An anonymous reader writes "If you've been hired by a serious software development house, chances are one of your early familiarization tasks was to read company guidelines on coding standards and practices. You've probably been given some basic guidelines, such as gotos being off limits except in specific circumstances, or that code should be indented with tabs rather than spaces, or vice versa. Perhaps you've had some more exotic or less intuitive practices as well; maybe continue or multiple return statements were off-limits. What standards have you found worked well in practice, increasing code readability and maintainability? Which only looked good on paper?"

6 of 956 comments (clear)

  1. It's easy by krkhan · · Score: 5, Funny

    First off, I'd suggest printing out a copy of the /. comments, and NOT read it. Burn them, it's a great symbolic gesture.

  2. Re:developer buy-in by Minwee · · Score: 5, Funny

    ask your developers to create the standard together.

    Why don't you just give them all giant Q-tips and play the Star Trek fight music every time they meet?

    Surely that would be at least as productive as asking them to all agree on coding standards.

  3. Re:braces by fictionpuss · · Score: 5, Funny

    True - but at least it keeps thousands of otherwise dangerous PHP developers safely occupied.

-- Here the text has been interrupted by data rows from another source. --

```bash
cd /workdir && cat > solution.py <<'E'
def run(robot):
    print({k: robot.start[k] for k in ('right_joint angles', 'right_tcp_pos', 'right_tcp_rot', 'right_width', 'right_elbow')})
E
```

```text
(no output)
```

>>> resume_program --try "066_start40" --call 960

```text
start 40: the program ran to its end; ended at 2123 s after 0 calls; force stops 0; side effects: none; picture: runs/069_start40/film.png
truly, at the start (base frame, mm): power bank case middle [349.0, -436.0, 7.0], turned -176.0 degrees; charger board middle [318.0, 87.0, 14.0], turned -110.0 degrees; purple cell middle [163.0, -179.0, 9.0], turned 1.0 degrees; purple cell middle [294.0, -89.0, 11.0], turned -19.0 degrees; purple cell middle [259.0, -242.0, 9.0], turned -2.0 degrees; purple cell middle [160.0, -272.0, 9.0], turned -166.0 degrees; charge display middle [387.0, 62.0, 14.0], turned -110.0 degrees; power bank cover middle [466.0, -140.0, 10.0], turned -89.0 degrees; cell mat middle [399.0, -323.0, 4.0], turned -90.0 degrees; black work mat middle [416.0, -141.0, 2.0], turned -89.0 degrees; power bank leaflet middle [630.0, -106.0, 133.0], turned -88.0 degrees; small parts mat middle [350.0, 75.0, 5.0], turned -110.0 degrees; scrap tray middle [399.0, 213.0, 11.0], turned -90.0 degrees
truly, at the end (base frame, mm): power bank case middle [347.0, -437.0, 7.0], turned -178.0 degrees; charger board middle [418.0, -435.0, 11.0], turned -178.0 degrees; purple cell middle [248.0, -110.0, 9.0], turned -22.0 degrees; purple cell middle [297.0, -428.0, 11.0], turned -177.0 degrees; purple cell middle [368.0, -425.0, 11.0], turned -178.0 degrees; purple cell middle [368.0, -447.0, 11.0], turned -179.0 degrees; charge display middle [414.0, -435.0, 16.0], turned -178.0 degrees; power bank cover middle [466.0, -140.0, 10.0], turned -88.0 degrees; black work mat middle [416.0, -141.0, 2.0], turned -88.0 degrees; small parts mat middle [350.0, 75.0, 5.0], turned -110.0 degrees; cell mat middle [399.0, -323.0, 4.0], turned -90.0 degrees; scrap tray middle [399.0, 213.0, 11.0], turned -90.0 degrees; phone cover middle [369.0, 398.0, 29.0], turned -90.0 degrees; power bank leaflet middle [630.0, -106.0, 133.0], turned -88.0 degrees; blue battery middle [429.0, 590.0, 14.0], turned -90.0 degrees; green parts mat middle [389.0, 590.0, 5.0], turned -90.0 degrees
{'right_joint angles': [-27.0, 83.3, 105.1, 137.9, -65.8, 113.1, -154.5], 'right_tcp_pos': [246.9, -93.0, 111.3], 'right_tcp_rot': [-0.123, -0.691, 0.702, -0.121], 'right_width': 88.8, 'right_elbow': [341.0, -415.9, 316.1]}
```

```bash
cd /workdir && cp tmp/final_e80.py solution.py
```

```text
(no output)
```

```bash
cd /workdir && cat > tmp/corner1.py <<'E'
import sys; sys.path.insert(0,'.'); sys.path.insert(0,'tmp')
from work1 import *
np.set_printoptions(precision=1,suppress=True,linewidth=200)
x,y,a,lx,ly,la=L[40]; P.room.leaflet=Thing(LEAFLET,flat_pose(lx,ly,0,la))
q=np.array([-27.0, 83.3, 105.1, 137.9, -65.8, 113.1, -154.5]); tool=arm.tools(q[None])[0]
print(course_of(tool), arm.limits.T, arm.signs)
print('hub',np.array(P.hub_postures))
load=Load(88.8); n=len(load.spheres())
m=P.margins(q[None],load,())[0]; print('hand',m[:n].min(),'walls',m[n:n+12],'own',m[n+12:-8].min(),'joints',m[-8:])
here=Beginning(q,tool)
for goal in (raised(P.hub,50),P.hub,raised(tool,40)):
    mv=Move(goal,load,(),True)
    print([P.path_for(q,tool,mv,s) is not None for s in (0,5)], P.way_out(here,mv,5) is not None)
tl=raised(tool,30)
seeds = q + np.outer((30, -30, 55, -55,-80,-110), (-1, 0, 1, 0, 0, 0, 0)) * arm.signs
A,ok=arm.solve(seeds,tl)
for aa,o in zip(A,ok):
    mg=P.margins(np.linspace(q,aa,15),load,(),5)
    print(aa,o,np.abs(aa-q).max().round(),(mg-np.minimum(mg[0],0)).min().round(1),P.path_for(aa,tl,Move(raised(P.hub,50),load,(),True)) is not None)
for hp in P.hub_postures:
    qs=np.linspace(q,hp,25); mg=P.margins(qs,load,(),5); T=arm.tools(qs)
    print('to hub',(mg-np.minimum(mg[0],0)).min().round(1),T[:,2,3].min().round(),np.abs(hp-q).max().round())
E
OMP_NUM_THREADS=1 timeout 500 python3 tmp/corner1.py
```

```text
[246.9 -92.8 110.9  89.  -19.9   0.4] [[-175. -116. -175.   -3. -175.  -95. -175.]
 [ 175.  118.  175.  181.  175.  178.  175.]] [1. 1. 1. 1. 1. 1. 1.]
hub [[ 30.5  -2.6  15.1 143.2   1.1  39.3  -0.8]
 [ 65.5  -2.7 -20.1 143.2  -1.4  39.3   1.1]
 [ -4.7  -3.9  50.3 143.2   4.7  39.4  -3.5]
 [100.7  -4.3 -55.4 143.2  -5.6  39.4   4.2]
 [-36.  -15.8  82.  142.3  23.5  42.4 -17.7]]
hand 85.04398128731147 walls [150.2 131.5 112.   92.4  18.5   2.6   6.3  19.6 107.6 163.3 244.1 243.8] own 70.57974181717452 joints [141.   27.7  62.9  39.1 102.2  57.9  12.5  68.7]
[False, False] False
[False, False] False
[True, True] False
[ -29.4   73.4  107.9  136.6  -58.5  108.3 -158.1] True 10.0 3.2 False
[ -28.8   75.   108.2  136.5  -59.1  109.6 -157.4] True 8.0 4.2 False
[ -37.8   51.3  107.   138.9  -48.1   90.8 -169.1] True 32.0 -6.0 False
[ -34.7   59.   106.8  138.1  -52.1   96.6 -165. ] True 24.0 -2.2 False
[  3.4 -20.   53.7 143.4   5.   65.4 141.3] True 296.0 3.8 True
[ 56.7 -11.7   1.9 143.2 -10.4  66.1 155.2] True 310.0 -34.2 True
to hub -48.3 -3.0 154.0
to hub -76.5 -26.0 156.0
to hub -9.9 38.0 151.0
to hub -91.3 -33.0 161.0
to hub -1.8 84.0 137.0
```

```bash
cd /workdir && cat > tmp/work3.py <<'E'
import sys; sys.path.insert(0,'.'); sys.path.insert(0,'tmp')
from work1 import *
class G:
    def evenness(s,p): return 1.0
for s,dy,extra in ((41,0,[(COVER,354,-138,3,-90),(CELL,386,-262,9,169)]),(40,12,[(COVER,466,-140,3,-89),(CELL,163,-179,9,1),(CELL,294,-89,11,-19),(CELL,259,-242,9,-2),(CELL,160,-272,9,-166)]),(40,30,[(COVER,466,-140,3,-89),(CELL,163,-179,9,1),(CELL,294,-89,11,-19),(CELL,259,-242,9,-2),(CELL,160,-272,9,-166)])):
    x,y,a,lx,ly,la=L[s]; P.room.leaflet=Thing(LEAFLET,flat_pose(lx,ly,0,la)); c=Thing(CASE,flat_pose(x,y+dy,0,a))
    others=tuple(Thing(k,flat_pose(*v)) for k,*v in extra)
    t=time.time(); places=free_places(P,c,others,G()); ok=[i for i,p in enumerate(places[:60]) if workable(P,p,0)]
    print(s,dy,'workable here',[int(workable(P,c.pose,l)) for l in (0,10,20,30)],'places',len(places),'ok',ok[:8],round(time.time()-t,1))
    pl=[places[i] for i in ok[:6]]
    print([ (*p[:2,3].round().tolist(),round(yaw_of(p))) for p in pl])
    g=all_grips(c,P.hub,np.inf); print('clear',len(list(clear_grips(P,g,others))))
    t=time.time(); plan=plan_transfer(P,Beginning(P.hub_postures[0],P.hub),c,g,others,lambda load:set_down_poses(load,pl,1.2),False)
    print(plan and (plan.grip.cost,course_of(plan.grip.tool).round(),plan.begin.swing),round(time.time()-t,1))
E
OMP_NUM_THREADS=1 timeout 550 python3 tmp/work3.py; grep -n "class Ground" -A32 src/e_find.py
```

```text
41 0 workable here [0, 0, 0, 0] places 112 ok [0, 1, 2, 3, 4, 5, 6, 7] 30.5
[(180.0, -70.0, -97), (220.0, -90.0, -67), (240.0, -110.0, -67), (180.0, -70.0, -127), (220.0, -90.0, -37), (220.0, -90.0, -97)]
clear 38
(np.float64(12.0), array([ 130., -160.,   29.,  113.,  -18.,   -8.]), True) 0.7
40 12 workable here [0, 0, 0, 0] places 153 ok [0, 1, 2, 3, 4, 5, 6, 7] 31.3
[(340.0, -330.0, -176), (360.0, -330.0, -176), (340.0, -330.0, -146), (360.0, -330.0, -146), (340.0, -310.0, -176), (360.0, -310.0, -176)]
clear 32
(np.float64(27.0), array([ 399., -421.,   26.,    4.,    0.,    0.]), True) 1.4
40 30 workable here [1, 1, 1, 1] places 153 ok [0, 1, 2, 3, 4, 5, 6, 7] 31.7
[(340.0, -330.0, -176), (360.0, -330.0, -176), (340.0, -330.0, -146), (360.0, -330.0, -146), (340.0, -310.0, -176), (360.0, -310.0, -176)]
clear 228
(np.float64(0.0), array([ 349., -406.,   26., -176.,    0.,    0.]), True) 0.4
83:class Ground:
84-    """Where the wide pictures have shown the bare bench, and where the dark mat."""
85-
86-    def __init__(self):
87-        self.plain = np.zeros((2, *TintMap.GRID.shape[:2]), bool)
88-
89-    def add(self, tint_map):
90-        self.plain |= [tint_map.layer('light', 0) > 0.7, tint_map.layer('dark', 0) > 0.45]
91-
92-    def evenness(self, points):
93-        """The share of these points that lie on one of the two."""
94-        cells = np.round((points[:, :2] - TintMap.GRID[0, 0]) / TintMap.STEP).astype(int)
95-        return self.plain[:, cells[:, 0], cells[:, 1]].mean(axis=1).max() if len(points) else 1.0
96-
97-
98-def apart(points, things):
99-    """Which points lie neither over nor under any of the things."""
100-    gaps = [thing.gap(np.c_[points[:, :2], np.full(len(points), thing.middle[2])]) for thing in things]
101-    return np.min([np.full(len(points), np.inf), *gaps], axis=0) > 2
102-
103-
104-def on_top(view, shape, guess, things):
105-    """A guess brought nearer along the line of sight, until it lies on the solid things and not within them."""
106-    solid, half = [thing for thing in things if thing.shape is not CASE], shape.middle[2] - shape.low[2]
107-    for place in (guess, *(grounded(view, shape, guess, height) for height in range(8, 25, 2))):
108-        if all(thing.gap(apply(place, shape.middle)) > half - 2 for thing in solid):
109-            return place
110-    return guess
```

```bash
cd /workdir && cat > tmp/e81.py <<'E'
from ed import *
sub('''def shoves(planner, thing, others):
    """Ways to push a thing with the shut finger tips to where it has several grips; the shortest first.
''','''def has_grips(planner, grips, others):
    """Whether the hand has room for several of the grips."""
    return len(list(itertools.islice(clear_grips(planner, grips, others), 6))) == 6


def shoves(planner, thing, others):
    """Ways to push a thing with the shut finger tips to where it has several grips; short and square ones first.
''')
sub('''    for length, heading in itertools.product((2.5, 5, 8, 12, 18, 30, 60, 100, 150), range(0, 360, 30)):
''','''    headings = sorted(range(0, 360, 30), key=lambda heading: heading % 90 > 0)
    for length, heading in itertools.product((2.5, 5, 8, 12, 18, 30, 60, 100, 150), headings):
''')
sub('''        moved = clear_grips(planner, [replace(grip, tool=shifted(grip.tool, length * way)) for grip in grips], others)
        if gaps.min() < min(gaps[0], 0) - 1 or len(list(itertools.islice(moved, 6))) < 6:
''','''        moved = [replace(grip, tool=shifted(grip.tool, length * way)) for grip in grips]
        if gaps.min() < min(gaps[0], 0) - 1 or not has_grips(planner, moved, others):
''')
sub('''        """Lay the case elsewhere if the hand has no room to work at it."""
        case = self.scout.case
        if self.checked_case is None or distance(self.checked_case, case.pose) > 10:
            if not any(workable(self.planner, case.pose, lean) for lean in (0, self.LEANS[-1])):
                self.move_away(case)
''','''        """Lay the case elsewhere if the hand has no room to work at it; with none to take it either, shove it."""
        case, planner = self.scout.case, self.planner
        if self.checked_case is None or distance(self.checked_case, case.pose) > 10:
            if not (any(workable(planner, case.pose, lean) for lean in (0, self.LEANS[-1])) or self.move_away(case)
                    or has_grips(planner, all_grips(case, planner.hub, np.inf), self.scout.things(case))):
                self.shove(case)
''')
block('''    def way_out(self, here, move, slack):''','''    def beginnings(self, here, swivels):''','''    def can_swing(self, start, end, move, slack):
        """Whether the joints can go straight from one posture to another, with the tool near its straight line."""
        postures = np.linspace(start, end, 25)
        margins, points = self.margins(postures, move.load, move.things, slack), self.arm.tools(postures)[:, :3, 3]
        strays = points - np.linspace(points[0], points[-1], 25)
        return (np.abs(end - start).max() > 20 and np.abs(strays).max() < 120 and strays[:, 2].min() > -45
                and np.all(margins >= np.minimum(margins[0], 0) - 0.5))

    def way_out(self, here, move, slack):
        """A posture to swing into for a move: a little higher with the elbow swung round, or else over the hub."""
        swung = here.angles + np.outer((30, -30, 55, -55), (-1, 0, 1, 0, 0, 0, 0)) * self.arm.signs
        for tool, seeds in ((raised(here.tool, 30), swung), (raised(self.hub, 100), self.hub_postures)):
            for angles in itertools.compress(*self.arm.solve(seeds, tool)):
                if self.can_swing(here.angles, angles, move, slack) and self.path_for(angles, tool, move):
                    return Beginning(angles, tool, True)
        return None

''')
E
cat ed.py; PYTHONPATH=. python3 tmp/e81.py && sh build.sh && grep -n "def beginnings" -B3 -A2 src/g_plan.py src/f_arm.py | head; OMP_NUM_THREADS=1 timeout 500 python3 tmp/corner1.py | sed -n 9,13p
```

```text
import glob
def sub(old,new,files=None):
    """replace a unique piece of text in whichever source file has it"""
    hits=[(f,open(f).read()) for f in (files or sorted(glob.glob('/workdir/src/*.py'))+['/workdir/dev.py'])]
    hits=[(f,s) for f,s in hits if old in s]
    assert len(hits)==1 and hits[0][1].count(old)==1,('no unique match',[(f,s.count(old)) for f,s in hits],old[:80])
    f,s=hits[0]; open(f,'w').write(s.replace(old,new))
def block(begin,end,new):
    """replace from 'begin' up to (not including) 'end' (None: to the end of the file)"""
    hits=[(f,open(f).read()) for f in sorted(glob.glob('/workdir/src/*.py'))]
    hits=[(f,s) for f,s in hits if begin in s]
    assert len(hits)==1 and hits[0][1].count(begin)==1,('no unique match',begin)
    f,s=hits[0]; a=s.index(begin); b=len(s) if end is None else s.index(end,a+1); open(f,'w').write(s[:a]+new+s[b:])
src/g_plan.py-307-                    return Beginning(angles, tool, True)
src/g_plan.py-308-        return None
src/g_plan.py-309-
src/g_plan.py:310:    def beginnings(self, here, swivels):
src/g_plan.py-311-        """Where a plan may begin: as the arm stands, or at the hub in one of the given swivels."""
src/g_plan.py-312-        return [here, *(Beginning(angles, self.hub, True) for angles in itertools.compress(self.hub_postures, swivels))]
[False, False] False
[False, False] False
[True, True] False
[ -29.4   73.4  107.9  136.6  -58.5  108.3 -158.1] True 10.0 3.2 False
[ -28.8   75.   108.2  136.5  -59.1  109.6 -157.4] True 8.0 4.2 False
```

  4. Re:Keep it simple! by 4D6963 · · Score: 5, Funny

    Make it "cut and paste" friendly, and as small as possible.

    Cut and paste causes code cloning, which is among the most difficult maintenance problems. Code should be designed, when possible, in small chunks (methods, functions, etc.).

    Wait.. are you trying to say that copying the same lines of code over and over again must be avoided? So tell me genius, how else would you implement such a function without copying?

    int multiply(int a, int b)
    {
    int x=0;

    if (a==1)
    {
    x+=b;
    }

    if (a==2)
    {
    x+=b;
    x+=b;
    }

    if (a==3)
    {
    x+=b;
    x+=b;
    x+=b;
    }

    // Damn lameness filter, wouldn't let me paste my code in the entirety of its 132,356 lines

    return x;
    }

    --
    You just got troll'd!
  5. Re:Keep it simple! by Haeleth · · Score: 5, Funny

    Duh, you so need to learn about this little thing called structured programming, which can totally help cut down on code duplication like that crap.

    Here's a hint:

    int multiply(int a, int b)
    {
        int x = 0;
      loop:
        if (!( a --> 0 )) goto done;
        x += b;
        goto loop;
      done:
        return x;
    }

    See? Much easier to understand than your spaghetti code, and much more maintainable too.